#AWP20 Featured Presenter Q&A with Norma E. CantĂș

AWP | January 2020

Event Title: Macondo and Gemini Ink: A Celebration of the Alebrijes of San Antonio
Description: With a spotlight on the Macondo Writers Workshop, founded by Sandra Cisneros, Gemini Ink presents a literary history that is uniquely San Antonio. This reading features groundbreaking multicultural, Latinx voices who have made significant contributions to contemporary letters. “Multi-instrumentalists” at heart, these Macondistas have produced genre-bending works, and, like the alebrijes of Mexican folk art tradition, walk between worlds of arts, activism, and academia to promote compassion.
Participants: Gregg Barrios, Norma E. Cantú, John Phillip Santos, Luis J. Rodriguez, Liliana Valenzuela
Location: Hemisfair Ballroom C3, Henry B. González Convention Center, Ballroom Level
Date & Time: Saturday, March 7, 3:20 p.m. to 4:35 p.m.

 

Q: What are some of the conference events or Bookfair exhibitors you look forward to seeing at AWP? 
I am looking forward to Helena Maria Viramontes’s Keynote and to the sessions with Latinx writers like my buddies from Kansas City! Also, I love the Bookfair as I get to see what’s new and reconnect with small press editors as well as the big ones! I have a couple of new books, so I am looking forward to book signings and to talking to editors about upcoming projects. I LOVE the university presses....of the small presses, I love: Gival Press, Aunt Lute Books, and the local Aztlan Libre Press. 

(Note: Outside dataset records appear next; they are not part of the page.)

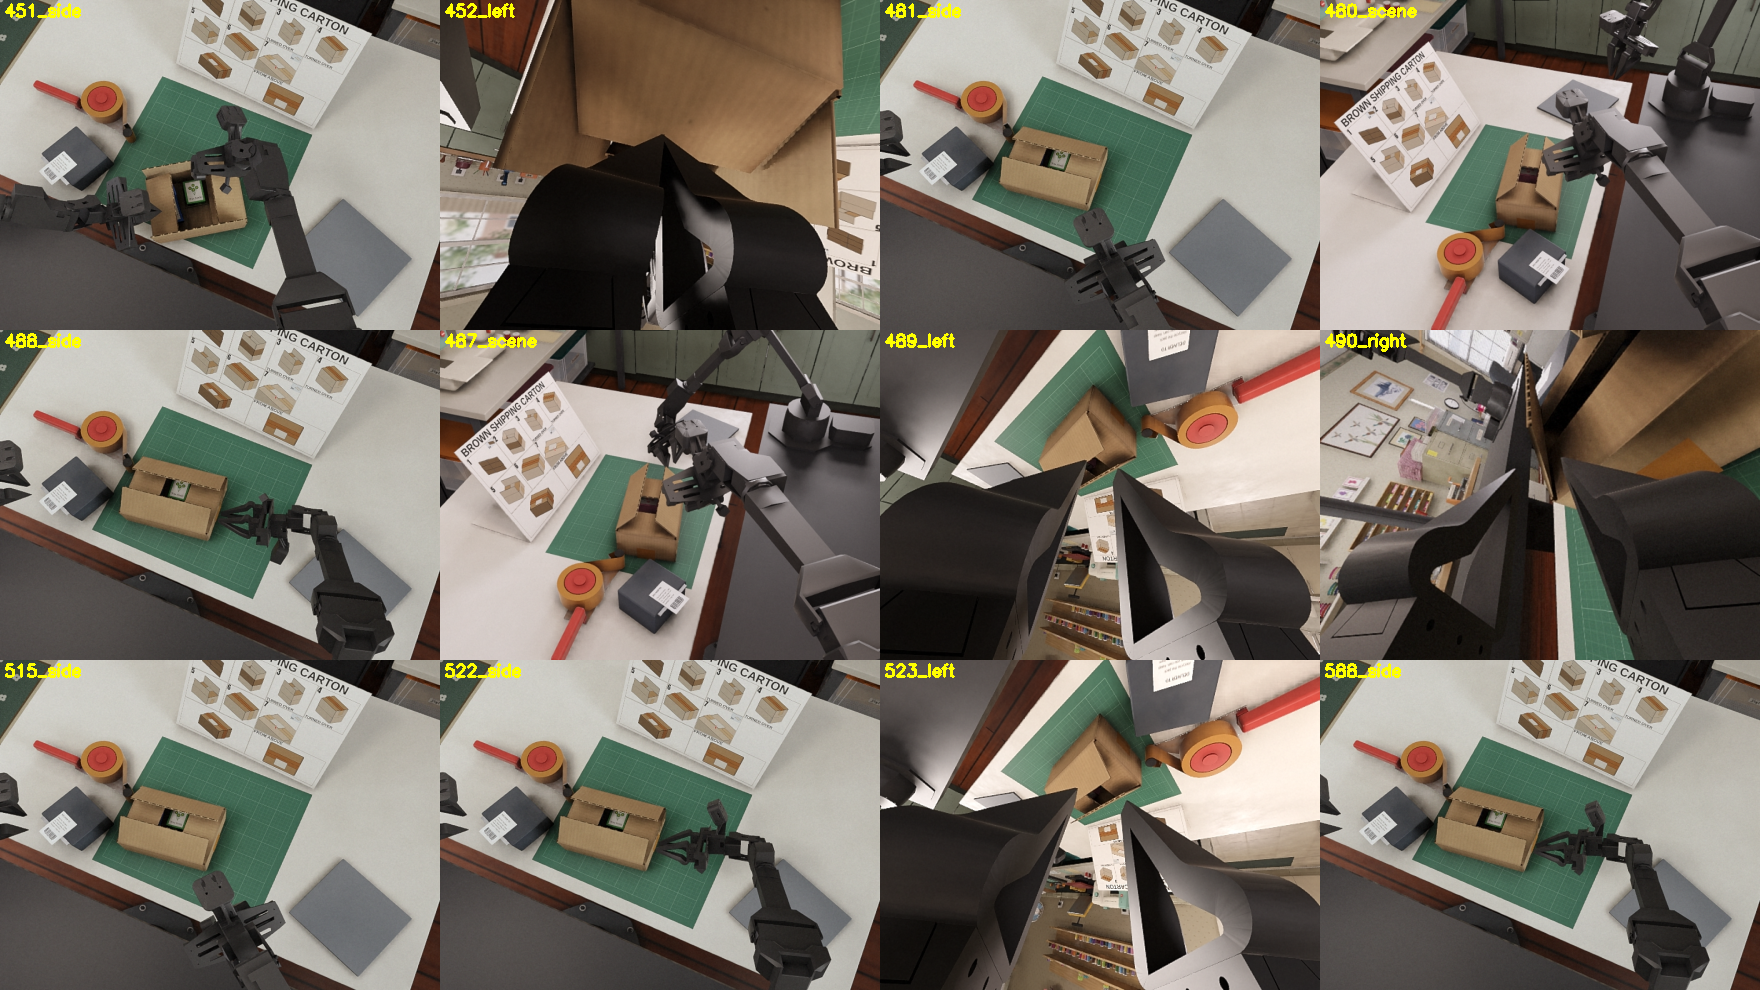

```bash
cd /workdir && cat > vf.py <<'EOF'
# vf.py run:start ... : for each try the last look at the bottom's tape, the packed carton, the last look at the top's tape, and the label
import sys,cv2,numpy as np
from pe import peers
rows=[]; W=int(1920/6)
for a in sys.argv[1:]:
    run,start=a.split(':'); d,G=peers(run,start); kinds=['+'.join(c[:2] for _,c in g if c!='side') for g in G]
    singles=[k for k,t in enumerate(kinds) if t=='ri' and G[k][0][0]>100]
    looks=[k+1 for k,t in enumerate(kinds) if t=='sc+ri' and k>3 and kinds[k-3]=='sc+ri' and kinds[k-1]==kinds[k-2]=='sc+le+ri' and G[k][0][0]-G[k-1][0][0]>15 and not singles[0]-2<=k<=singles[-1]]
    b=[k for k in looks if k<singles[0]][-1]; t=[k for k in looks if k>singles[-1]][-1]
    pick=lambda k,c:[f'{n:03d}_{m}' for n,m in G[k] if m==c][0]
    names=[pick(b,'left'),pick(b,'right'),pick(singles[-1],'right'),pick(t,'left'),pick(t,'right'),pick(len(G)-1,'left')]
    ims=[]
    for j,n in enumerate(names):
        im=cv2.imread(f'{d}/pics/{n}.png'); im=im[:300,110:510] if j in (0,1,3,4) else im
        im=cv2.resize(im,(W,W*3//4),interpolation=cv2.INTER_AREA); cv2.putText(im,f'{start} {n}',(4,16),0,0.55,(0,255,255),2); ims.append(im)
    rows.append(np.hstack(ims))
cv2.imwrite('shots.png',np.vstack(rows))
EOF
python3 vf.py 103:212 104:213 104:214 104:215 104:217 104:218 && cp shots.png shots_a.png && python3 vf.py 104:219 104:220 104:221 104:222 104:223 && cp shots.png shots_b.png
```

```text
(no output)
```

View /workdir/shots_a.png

Q: What do you remember most about your first AWP? What advice would you give to an AWP first-timer?
I remember the first AWP was in DC and I was in awe of all the writers. Alicia Gaspar de Alba was doing a book signing for Sor Juana’s Second Dream, I believe. I especially remember attending a session on poetry translation. Advice? Be open to attending sessions you might not be all that interested in...you never know! I went to a creative nonfiction session and gained so much—at that point I had been writing mostly poetry and short fiction, but hearing all the wonderful ideas for genre bending affirmed my own inclination which I’d been experimenting with since reading Anzaldúa’s Borderlands.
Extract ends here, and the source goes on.